Greatest hits album by Roxy Music
- Released: November 1977
- Recorded: 1972–1975
- Genre: Art rock; glam rock;
- Length: 45:18
- Label: Atco
- Producer: Roxy Music, Chris Thomas, John Punter, Peter Sinfield, John Anthony

Roxy Music chronology
| Viva! (1976) | Roxy Music Greatest Hits (1977) | Manifesto (1979) |

Singles from Roxy Music Greatest Hits
- "Virginia Plain" Released: 7 October 1977; "Do the Strand" Released: 20 January 1978;

= Greatest Hits (Roxy Music album) =

Greatest Hits is a compilation album by the English band Roxy Music.
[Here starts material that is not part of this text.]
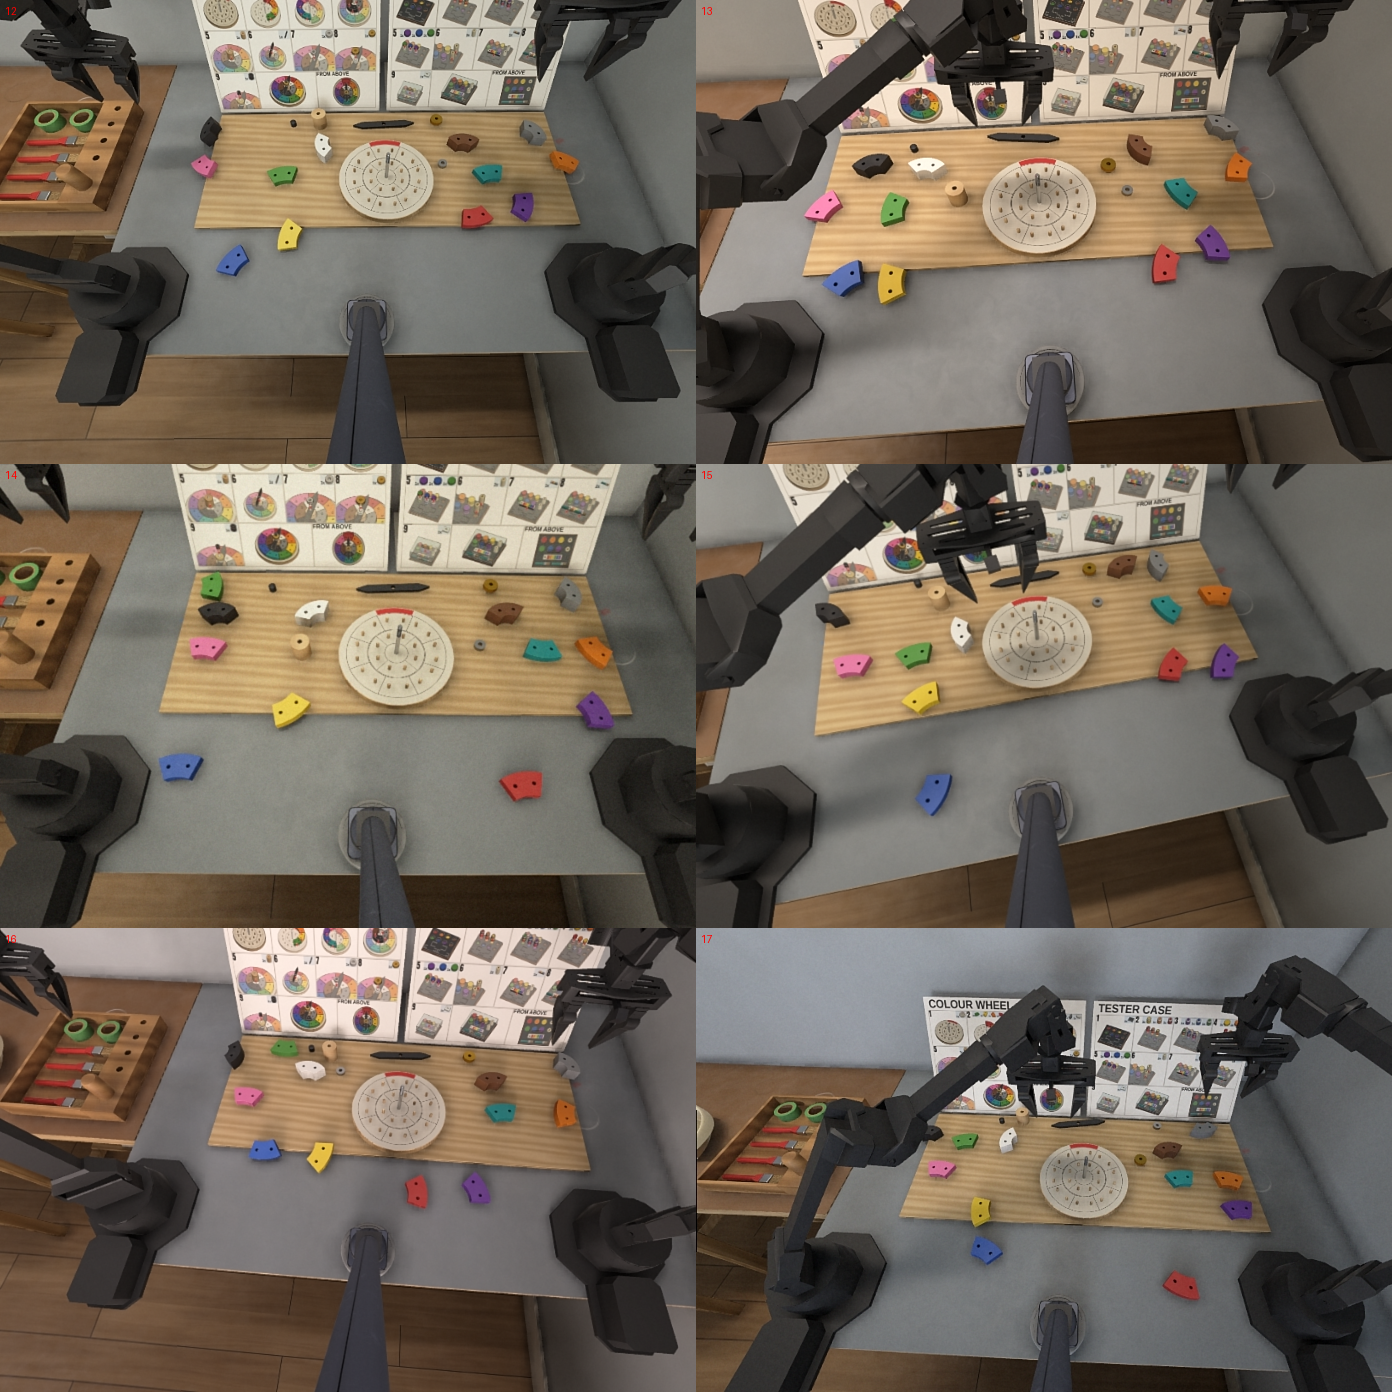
It was released in 1977, when the band were on hiatus.

The band's first hit, "Virginia Plain", was re-released ahead of the album, peaking at number 11 in the UK (the original 1972 release had peaked at number 4). The edited version of "The Thrill of It All" is unique to this release, while the released single version (3:20) is available the 2012 boxed set Roxy Music: The Complete Studio Recordings. "Mother of Pearl" is an edit in that it does not crossfade into the next song, as it does on the 1973 album Stranded. The version of "Pyjamarama" on this collection is a remix of the original 1973 single which is also available on The Complete Studio Recordings, as well as the 1977 Polydor reissue of the "Virginia Plain" single.

Professional ratings
Review scores
| Source | Rating |
| AllMusic |  |
| Christgau's Record Guide | A |
| The New Rolling Stone Album Guide |  |

== Track listing ==
All songs written by Bryan Ferry except as noted.

Side one
| No. | Title | Notes | Length |
|---|---|---|---|
| 1. | "Virginia Plain" | from "Virginia Plain" A-side single, 1972 | 2:55 |
| 2. | "Do the Strand" | from For Your Pleasure, 1973 | 4:00 |
| 3. | "All I Want Is You" | from Country Life, 1974 | 2:53 |
| 4. | "Out of the Blue" (Ferry, Phil Manzanera) | from Country Life, 1974 | 4:42 |
| 5. | "Pyjamarama" | Remix of "Pyjamarama" A-side single, 1973 | 2:50 |
| 6. | "Editions of You" | from For Your Pleasure, 1973 | 3:45 |

Side two
| No. | Title | Notes | Length |
|---|---|---|---|
| 1. | "Love Is the Drug" (Ferry, Andy Mackay) | from Siren, 1975 | 4:05 |
| 2. | "Mother of Pearl" (edit) | from Stranded, 1973 | 6:45 |
| 3. | "A Song for Europe" (Ferry, Mackay) | from Stranded, 1973 | 5:45 |
| 4. | "The Thrill of It All" (edit) | from Country Life, 1974 | 4:20 |
| 5. | "Street Life" | from Stranded, 1973 | 3:21 |

== Personnel ==
- Bryan Ferry – vocals, keyboards, guitar
- Andy Mackay – oboe, saxophone
- Phil Manzanera – electric guitar
- Paul Thompson – drums, percussion
- Brian Eno – keyboards (tracks 1–2 and 5–6 on side one)
- Rik Kenton – bass (track 1 on side one)
- John Porter – bass (tracks 2 and 5–6 on side one)
- Eddie Jobson – keyboards, violin (tracks 3–4 on side one, all tracks on side two)
- John Gustafson – bass (tracks 3–4 on side one, all tracks except 5 on side two)
- Chris Thomas – bass (track 5 on side two)

==Charts==

Chart performance for Greatest Hits
| Chart (1977–1978) | Peak position |
|---|---|
| UK Albums (OCC) | 20 |

==Certifications==

| Region | Certification | Certified units/sales |
| United Kingdom (BPI) | Gold | 100,000^{^} |
^{^} Shipments figures based on certification alone.